THE ORIGINAL RABBIT FOOT SPASM BAND - The Vicar's Garden Party Jump Steady, Jericho Tavern, Fri 20 March, 8pm
A party is what we were promised and a party is what we got. Following on from the riotous Cold War party back in October, Jump Steady returned the Rabbits to the Jericho Tavern on Friday night for a Vicar’s Garden Party (old ladies and the only hipster in the village included on the invite.)
A Rabbit’s gig is always going to be a little bit more than you expect, but these parties really are a whole evening of entertainment both on and off stage.
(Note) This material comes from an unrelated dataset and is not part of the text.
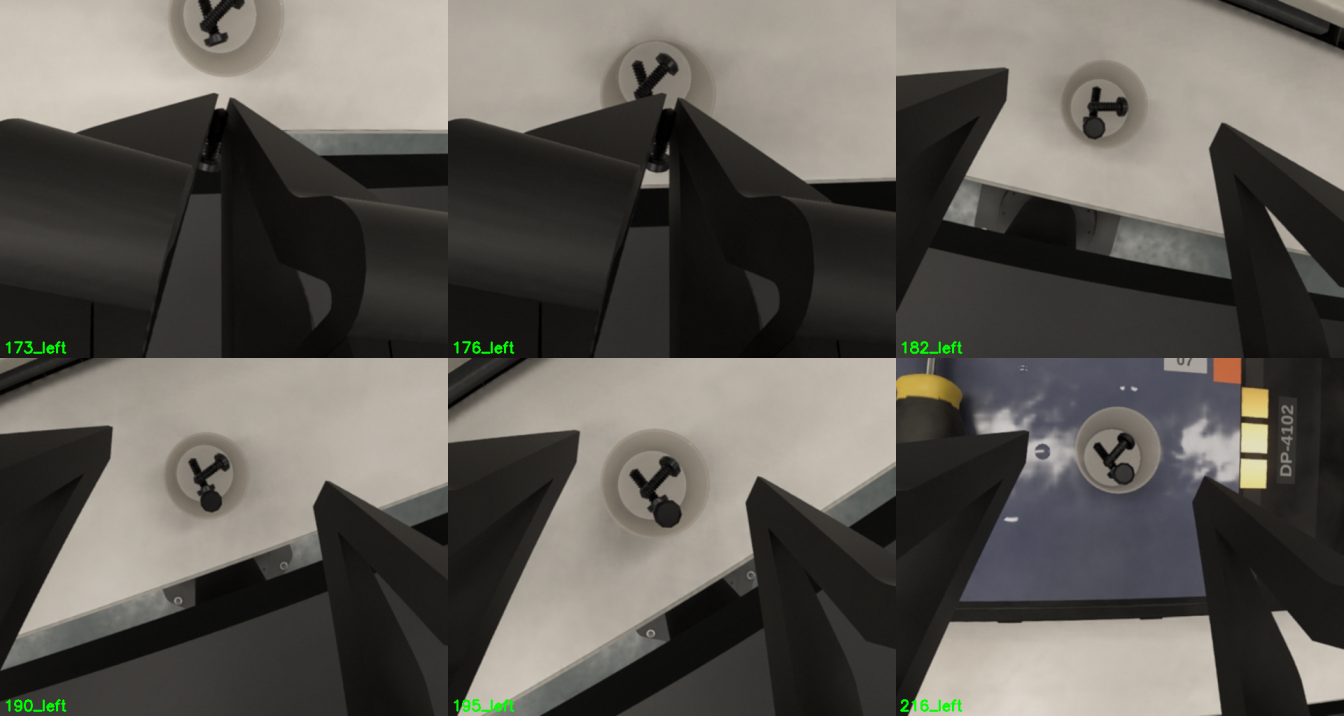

As with last time, most attendees of this sell-out affair joined in the spirit and came in fancy dress. Looks ranged from steampunk vicar through to hay-chewin’ farmer. Everybody was ready to get rowdy.
Taking to the stage before the hotly-anticipated Original Rabbit Foot Spasm Band were Zeppelin Crew. You know, Oxford’s acapella steampunk covers group. No - I hadn’t heard of then either until last night, but I’m so glad I have now. They were absolutely brilliant.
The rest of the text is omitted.